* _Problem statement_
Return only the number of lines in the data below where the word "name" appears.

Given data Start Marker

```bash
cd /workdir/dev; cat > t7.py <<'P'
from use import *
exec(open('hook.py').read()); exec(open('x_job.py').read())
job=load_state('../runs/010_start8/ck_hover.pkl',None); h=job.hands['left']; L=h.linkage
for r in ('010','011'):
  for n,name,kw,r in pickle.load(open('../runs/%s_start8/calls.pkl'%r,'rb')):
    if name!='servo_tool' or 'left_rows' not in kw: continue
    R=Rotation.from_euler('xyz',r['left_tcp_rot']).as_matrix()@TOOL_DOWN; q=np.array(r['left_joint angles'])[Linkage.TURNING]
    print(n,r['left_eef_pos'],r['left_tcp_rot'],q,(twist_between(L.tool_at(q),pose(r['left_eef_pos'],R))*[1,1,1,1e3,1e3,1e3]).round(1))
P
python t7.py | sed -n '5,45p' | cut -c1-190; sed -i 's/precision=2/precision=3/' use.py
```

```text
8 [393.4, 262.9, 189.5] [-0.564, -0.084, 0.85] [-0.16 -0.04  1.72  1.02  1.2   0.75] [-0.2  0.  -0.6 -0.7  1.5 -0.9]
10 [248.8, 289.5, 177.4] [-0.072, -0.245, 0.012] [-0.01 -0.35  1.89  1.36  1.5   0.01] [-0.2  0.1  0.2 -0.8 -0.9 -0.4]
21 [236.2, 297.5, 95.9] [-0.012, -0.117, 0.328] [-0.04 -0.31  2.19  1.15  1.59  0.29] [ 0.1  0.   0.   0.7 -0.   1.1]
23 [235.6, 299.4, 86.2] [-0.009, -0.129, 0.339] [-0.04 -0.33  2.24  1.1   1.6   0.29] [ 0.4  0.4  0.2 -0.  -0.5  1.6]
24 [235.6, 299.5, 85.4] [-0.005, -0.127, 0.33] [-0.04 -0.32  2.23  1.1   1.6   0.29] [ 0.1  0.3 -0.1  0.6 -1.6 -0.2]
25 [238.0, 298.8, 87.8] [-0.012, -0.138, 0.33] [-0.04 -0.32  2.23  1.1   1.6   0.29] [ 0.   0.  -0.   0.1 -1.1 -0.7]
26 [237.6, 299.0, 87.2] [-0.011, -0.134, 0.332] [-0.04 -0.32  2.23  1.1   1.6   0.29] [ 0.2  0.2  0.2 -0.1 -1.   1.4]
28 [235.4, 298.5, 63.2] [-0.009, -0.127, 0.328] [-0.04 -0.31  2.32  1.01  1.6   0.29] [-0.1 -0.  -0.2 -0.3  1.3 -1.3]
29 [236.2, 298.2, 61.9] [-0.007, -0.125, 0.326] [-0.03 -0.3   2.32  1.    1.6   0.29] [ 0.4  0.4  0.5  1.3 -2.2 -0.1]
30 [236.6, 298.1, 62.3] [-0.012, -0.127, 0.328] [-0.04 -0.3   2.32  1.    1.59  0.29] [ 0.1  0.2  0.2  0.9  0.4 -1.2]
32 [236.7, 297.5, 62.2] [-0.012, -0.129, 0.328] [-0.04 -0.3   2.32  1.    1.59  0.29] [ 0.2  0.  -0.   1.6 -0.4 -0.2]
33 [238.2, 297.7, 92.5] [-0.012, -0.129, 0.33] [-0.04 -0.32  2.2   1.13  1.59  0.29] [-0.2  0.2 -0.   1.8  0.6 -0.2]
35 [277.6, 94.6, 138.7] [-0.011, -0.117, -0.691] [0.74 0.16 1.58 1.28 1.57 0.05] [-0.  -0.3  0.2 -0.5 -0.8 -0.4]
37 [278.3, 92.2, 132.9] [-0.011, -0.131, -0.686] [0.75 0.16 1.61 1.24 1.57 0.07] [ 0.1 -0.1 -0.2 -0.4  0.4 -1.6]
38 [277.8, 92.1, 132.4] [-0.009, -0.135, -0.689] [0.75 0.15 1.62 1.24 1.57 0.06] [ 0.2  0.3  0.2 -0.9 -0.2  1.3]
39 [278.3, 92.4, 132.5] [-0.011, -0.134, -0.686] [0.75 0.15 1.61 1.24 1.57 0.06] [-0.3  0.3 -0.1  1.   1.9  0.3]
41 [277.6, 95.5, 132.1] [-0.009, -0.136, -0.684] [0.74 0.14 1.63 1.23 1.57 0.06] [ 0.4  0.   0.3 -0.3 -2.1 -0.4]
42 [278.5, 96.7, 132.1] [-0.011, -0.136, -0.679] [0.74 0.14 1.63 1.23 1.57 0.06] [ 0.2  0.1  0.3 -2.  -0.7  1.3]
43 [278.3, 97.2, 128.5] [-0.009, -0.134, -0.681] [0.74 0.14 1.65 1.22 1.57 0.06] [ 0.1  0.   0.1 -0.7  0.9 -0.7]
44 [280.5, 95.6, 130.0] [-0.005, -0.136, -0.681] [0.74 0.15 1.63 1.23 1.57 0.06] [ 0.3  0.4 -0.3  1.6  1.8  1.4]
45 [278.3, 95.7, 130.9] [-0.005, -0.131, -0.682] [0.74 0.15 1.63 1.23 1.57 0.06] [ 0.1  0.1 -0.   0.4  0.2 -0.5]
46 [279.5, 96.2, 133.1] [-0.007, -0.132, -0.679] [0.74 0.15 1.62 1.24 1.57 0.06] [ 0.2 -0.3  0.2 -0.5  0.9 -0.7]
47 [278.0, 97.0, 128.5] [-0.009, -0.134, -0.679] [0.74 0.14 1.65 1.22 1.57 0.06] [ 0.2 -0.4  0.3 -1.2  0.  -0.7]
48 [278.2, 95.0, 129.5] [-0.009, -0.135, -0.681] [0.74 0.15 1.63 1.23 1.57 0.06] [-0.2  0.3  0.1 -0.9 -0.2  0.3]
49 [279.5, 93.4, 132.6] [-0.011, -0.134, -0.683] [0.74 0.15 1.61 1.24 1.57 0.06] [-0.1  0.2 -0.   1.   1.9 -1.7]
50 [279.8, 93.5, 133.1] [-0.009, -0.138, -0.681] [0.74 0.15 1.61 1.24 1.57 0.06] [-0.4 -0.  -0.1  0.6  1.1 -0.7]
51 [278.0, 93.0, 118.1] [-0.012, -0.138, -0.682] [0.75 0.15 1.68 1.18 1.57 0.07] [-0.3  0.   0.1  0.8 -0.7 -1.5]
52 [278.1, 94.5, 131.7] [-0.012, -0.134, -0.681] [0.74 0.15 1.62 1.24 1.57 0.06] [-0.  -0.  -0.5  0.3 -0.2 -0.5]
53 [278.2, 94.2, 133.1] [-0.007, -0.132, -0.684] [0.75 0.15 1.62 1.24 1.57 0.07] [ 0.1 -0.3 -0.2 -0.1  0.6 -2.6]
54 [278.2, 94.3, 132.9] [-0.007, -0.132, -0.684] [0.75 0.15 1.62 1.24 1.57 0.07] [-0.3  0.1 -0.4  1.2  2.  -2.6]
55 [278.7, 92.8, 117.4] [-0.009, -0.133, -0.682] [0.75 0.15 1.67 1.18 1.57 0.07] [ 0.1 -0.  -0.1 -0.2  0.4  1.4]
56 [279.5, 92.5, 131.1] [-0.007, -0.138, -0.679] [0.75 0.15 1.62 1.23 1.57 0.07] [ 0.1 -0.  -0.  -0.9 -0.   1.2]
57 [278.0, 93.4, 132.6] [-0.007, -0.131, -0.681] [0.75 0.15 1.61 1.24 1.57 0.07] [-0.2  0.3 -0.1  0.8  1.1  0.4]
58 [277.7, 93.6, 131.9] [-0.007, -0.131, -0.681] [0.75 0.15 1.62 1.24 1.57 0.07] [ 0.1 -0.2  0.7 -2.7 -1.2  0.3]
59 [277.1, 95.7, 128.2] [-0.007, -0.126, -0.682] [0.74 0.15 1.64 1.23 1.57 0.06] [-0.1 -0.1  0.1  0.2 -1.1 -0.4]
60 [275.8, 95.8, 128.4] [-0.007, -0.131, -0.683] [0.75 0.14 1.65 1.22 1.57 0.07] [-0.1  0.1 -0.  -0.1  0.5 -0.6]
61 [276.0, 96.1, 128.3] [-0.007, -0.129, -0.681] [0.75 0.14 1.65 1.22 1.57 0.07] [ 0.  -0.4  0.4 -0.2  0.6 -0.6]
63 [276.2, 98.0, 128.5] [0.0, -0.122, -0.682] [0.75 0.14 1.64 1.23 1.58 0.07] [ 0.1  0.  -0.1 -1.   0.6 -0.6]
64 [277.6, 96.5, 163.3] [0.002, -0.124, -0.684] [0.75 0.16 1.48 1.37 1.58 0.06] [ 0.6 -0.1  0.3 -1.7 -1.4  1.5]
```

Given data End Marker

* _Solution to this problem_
2